RT students at Boise State University will get the chance to experience some of the world’s most cutting edge technology this semester.
Thanks to Samantha Davis, MS, RRT-NPS, AE-C, they’ll be using the university’s 3D printing capabilities to print neonatal cardiac defects.
“Each group will print a normal heart in addition to their assigned defect,” Davis said. “Each of the hearts are cut into 3-4 slices so the defects within the heart can be easily seen.”
Students in the neonatal/pediatric respiratory course will have several weeks to test and print their models before presenting them to the entire class.
A happy coincidence
How did Davis come up with the idea of using 3D printing with her RT students? The AARC member admits it was “pure coincidence.” She was in the campus library one day and decided to stop by a place that had always piqued her interest.
Called the “MakerLab,” it offers students and professors the chance to work with their hands and their imaginations to create something using new technologies like 3D printing.
“I was introduced to the concept of ‘making’ and got to see all of the great resources available on campus for our students and faculty — all free of charge,” Davis said.
In addition to 3D printing, the lab includes resources for creating videos or podcasts and equipment that can be used to create digital media for patient education.
“It’s a combination of problem solving, practical skill, and creativity,” Davis said. “Making allows you to take the great ideas you have and bring them to life where you can touch them, test them, and make them even better.”

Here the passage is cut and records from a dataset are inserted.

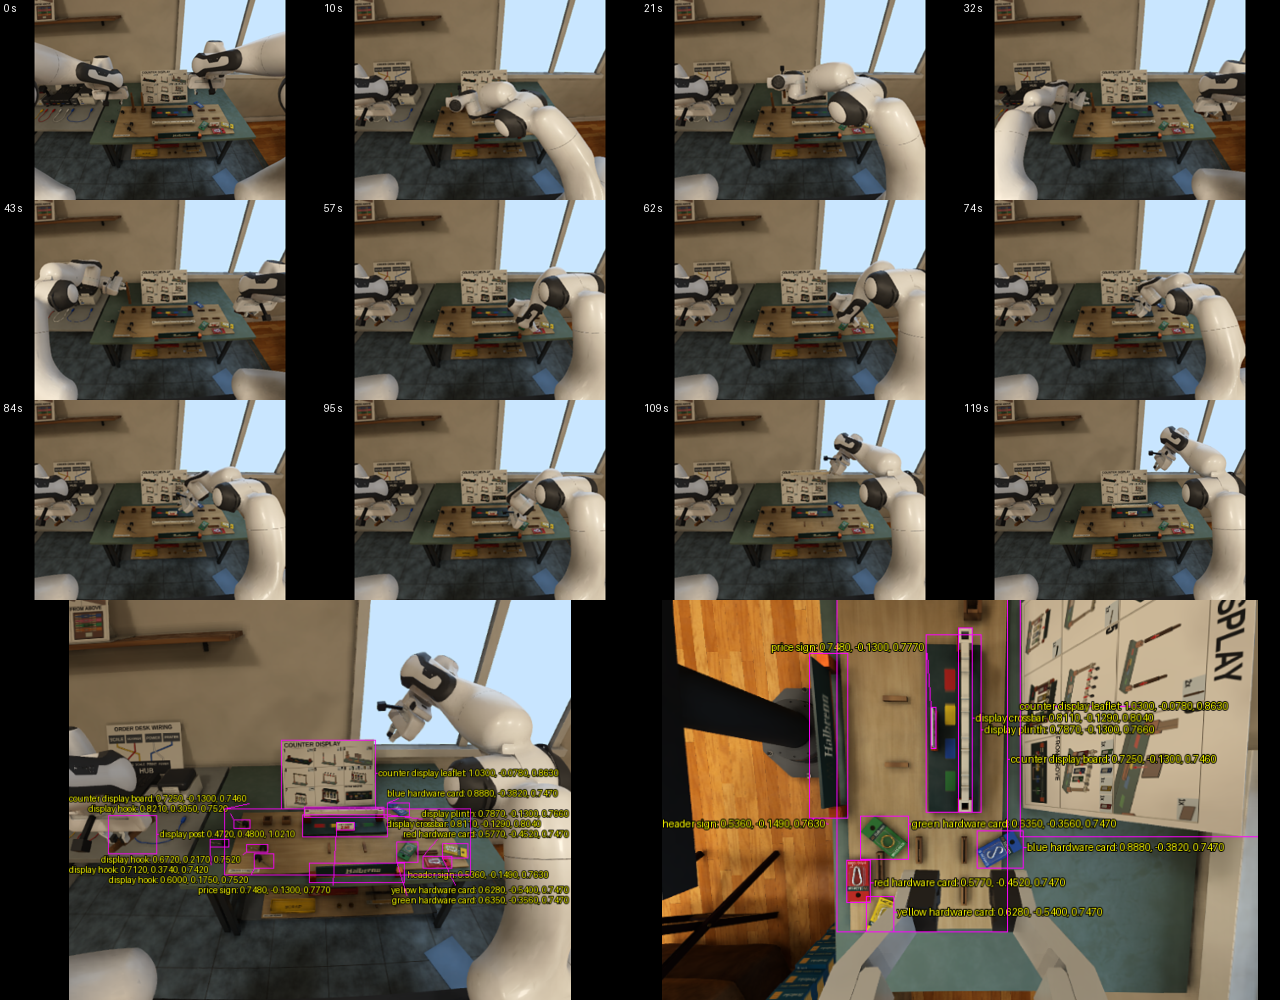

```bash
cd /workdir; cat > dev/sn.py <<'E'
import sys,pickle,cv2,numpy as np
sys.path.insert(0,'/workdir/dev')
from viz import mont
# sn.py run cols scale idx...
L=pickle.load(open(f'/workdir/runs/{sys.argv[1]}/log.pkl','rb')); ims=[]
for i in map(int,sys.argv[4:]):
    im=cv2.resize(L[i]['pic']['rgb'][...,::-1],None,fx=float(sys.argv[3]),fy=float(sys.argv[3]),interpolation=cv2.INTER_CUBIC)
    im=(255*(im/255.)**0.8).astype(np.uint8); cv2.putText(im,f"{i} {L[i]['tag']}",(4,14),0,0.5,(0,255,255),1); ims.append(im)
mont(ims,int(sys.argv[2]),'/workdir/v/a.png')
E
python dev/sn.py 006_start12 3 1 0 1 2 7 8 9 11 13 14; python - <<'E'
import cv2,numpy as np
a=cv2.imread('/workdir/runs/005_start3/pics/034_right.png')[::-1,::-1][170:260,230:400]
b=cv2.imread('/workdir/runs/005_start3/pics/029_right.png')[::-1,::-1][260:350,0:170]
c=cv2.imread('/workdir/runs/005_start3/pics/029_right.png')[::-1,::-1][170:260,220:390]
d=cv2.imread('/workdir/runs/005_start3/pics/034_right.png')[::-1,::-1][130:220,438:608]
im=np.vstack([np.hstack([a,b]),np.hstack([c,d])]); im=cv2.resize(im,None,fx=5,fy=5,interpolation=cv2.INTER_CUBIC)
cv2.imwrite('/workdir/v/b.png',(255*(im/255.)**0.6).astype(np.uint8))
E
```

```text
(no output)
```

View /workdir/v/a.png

3D printing in particular is a technology that can be used to make anything from toys to complicated body parts like the hearts that will be constructed by the RT students. Simply put, the equipment allows users to create three dimensional images by adding individual layers of material until the object is completed.
“The material is fed into the machine, melted, then deposited onto the plate where the object is created layer by layer,” says Davis.
The National Institutes of Health (NIH) hosts a free online program called 3D Print Exchange that features thousands of ready-to-print files ranging from DNA sequences to body parts. Davis believes the technology holds great potential, not only for medical education, but also for clinical treatment.
“The possibilities are endless,” Davis said. “Outside of the NIH 3D Print Exchange, software exists that can transform various digital media such as CT scans, MRI, etc. into a 3D printing file. We can scan a patient and recreate their exact anatomy quickly, cost effectively, and with extreme accuracy and detail.”
Those models could be invaluable in complex cases. For example, a 3D replica of an anatomical defect that captures the intricate detail of the nerves and vasculature could be created to guide a surgery.
“Imagine how useful that could be in preparing surgeons for a challenging surgical case before they even pick up a scalpel,” Davis said.
Labor of love
The RT students who will take part in the 3D printing exercise will receive a quick training session in the MakerLab before dividing into small groups to create their normal hearts and heart defects.
“Defects are being assigned because, at the time of printing, this will be new information to the students,” Davis said. “They are printing the hearts in advance to use as a supplement to their learning when the time comes.”
She says she spent much of the fall semester working with Amy Vecchione, head of emerging technology and experiential learning at Boise State, to get up to speed on the new technology and perfect the files the class will be using.
“This project has certainly been a labor of love,” Davis said.
Seeking the “ah-ha” moment
It’s also the first time 3D printing will be used by the respiratory program, although other departments on campus have used it before, with great success.
“Elsewhere on campus, students who had access to 3D printed models scored significantly higher when tested on that content compared to students who did not have access to the models,” Davis said.
She believes the biggest benefit for her students, however, will be the ability 3D printing gives them to better understand a difficult concept.
“Countless studies have shown us that engagement, application, and critical thinking are all significantly higher when active-learning strategies are used,” Davis said. “In the past, students have had to learn about neonatal heart defects through reading, discussion, and computer animation.”
Creating 3D printed hearts in the MakerLab will give her students a physical model of each of the main heart defects. They’ll get to see and touch them while engaging in classroom discussion about the challenges each defect presents in terms of oxygenation and ventilation.
“If just one of my students has an ‘ah-ha’ moment from working with their 3D printed heart, then all of my hours spent preparing for this project have been worth it,” Davis said.